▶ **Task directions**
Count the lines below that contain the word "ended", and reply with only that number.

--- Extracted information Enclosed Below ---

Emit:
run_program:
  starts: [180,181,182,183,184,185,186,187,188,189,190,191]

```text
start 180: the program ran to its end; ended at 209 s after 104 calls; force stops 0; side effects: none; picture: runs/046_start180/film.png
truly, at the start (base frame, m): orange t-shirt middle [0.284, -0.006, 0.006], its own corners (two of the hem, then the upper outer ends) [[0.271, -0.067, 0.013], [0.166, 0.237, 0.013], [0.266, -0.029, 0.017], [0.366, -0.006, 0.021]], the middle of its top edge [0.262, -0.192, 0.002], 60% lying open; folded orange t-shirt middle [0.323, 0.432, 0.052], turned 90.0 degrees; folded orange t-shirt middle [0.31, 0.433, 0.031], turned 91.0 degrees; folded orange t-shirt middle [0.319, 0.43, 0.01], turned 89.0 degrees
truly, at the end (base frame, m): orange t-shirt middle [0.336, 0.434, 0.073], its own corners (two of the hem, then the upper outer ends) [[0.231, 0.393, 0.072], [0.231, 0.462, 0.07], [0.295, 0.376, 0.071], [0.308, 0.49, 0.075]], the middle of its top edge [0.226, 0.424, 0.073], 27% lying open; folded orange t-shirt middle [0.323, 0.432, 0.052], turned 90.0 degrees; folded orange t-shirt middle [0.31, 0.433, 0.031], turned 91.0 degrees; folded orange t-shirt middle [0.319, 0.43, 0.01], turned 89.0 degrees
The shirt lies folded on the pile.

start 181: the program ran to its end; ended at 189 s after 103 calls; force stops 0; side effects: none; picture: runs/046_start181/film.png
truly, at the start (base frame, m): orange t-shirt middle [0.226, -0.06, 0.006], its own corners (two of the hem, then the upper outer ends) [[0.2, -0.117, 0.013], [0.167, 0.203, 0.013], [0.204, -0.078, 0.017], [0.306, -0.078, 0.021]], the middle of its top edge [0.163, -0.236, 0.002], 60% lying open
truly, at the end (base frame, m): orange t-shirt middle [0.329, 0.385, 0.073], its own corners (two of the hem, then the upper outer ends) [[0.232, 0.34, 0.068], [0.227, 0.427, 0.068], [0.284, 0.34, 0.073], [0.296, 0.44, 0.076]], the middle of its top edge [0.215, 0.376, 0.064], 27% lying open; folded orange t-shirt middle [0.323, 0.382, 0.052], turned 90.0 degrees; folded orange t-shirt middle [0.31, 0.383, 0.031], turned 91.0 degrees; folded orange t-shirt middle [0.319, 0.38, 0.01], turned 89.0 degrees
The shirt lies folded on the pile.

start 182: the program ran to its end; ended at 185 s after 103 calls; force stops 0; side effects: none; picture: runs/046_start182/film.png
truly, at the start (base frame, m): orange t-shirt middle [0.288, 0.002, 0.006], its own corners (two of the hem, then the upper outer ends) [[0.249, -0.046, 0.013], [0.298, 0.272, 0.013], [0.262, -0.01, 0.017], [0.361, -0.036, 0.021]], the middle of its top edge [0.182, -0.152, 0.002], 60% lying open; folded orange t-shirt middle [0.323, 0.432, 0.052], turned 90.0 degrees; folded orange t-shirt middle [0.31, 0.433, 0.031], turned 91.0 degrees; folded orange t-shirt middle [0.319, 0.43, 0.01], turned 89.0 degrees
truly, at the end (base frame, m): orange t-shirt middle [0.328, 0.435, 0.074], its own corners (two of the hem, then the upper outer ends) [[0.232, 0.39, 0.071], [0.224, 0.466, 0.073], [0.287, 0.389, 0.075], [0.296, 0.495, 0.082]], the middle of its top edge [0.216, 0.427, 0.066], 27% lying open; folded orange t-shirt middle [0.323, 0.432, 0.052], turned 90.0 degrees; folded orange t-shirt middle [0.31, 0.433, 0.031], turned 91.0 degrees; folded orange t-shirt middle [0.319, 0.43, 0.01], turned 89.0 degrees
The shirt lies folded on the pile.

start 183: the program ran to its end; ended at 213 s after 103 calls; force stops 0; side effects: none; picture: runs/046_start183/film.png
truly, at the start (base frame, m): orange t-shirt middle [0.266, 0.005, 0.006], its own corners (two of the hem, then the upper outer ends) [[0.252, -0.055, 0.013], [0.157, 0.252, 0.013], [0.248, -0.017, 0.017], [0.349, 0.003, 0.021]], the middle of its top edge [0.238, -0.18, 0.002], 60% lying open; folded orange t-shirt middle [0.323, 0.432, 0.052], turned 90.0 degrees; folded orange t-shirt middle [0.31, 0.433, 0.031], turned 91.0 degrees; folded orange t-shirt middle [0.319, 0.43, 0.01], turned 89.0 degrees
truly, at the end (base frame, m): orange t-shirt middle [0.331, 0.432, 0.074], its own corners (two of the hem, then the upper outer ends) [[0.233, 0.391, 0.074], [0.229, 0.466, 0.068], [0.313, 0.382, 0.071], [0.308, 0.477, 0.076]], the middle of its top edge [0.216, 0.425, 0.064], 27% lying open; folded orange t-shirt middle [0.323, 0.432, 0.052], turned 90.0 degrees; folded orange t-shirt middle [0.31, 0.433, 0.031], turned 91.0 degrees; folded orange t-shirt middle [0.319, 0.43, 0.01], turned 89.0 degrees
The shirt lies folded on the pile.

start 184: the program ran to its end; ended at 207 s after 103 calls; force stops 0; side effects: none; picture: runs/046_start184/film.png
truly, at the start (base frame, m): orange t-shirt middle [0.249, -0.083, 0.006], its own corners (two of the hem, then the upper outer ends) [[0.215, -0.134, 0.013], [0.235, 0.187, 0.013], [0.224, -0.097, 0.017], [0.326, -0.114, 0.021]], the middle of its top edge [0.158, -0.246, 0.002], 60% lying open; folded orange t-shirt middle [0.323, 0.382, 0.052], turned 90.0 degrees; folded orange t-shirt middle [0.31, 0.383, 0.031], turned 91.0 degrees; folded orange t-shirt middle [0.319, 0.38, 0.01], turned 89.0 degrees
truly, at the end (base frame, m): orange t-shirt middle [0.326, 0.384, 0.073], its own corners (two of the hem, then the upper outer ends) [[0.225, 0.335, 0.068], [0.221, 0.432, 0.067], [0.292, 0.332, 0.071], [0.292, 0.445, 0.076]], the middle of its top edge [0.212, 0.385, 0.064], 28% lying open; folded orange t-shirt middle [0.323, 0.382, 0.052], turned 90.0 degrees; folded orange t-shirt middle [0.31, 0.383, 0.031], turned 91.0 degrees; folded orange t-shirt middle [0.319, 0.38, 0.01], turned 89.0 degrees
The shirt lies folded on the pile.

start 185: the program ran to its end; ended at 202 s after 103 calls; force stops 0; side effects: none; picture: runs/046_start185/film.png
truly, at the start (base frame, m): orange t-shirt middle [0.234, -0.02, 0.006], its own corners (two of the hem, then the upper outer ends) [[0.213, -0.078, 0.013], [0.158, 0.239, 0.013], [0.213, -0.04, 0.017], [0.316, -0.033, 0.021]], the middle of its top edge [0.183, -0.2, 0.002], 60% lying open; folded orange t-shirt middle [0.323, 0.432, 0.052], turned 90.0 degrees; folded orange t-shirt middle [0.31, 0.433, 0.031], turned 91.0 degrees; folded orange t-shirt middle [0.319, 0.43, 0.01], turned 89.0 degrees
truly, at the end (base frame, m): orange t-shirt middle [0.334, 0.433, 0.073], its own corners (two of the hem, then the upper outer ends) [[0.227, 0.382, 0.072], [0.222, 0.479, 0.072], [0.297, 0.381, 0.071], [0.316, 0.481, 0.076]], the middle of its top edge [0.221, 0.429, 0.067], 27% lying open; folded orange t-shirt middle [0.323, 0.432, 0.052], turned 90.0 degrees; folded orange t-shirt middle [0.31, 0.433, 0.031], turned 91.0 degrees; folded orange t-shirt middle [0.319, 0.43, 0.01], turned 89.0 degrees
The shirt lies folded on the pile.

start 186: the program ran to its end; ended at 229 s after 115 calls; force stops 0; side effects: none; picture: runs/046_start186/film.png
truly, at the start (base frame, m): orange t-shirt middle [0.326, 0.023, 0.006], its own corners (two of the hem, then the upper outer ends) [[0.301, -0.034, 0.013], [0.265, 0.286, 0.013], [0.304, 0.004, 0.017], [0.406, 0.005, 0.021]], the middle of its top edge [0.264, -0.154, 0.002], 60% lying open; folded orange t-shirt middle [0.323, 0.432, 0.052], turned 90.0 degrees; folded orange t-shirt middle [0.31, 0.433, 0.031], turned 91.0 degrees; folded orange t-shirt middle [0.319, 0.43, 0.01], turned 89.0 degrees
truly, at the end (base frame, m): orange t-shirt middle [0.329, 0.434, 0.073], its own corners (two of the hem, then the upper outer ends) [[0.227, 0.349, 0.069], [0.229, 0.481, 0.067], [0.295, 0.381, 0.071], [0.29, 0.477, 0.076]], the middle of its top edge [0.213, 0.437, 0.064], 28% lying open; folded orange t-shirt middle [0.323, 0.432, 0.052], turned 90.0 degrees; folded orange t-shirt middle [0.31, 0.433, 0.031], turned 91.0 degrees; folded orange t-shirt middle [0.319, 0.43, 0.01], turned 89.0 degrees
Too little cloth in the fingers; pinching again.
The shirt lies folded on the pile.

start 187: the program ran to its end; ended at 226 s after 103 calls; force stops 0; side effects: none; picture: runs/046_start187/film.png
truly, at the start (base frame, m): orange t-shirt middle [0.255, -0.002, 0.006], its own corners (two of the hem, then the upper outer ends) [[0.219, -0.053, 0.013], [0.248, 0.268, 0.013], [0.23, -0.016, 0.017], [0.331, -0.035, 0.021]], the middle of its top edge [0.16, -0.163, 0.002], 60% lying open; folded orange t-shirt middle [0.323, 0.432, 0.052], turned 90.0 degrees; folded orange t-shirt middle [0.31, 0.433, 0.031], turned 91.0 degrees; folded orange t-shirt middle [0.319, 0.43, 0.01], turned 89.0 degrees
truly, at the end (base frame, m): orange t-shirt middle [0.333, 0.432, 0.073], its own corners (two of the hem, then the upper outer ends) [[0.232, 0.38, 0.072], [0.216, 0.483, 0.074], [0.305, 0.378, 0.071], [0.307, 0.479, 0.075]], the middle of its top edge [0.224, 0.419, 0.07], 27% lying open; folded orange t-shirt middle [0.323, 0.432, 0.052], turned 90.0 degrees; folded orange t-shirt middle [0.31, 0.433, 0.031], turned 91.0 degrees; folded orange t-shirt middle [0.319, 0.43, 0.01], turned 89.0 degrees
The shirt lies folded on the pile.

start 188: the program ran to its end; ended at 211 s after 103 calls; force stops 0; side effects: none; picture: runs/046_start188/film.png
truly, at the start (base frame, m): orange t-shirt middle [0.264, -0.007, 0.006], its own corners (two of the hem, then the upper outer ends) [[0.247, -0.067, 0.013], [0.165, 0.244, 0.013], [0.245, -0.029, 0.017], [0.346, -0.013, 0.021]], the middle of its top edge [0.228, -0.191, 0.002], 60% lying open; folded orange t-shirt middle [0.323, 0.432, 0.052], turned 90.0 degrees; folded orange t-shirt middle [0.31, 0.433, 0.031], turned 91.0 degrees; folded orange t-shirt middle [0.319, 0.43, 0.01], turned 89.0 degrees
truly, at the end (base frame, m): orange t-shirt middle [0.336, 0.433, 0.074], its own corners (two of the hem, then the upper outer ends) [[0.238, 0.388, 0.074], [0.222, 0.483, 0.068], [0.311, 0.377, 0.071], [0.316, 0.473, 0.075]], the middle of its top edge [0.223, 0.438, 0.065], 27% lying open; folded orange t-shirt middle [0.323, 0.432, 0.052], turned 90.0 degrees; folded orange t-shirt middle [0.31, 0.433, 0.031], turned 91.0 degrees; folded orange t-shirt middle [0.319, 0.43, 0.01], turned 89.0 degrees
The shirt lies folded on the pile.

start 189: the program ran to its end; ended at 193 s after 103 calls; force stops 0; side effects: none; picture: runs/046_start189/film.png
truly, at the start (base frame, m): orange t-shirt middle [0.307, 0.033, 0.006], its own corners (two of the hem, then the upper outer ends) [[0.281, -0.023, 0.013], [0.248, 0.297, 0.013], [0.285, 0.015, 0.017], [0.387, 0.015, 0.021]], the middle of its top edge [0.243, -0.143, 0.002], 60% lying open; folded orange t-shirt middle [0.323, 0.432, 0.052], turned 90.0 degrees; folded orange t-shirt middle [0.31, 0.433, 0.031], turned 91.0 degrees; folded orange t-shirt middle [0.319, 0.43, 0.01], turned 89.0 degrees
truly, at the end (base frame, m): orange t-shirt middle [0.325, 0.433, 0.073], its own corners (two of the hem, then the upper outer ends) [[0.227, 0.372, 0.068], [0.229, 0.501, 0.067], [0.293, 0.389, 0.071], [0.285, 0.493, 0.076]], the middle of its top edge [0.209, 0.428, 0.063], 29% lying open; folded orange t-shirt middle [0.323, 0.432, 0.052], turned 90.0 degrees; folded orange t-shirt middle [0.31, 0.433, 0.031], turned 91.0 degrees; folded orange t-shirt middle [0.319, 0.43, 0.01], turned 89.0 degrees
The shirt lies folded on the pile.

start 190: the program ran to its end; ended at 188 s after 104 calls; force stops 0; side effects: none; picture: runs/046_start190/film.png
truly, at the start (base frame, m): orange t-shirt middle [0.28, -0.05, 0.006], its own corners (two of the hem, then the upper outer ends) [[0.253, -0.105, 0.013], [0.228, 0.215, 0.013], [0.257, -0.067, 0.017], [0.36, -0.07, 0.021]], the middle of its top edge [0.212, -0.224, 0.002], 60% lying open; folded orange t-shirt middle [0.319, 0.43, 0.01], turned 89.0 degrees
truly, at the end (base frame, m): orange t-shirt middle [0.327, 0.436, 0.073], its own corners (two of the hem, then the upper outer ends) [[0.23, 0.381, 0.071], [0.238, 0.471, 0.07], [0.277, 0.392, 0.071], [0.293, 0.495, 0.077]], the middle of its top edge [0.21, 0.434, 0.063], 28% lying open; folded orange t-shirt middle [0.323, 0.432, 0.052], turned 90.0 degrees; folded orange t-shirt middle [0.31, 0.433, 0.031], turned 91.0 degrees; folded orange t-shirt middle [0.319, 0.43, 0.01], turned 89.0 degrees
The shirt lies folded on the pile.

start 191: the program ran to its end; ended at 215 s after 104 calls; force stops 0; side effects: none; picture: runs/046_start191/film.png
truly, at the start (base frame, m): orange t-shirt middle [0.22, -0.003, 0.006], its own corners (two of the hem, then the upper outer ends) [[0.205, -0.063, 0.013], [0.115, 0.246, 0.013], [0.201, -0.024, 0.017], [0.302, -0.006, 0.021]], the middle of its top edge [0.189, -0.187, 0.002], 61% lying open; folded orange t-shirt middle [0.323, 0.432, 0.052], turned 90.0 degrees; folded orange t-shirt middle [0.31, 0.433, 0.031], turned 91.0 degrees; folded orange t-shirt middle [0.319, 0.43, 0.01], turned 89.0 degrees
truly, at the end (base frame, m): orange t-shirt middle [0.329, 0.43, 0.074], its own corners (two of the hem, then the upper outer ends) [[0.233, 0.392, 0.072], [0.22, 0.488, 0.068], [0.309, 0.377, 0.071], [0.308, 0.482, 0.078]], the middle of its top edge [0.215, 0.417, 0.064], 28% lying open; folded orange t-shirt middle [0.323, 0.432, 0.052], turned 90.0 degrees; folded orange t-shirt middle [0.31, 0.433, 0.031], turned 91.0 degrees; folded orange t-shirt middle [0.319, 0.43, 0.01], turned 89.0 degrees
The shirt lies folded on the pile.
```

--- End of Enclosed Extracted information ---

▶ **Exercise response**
12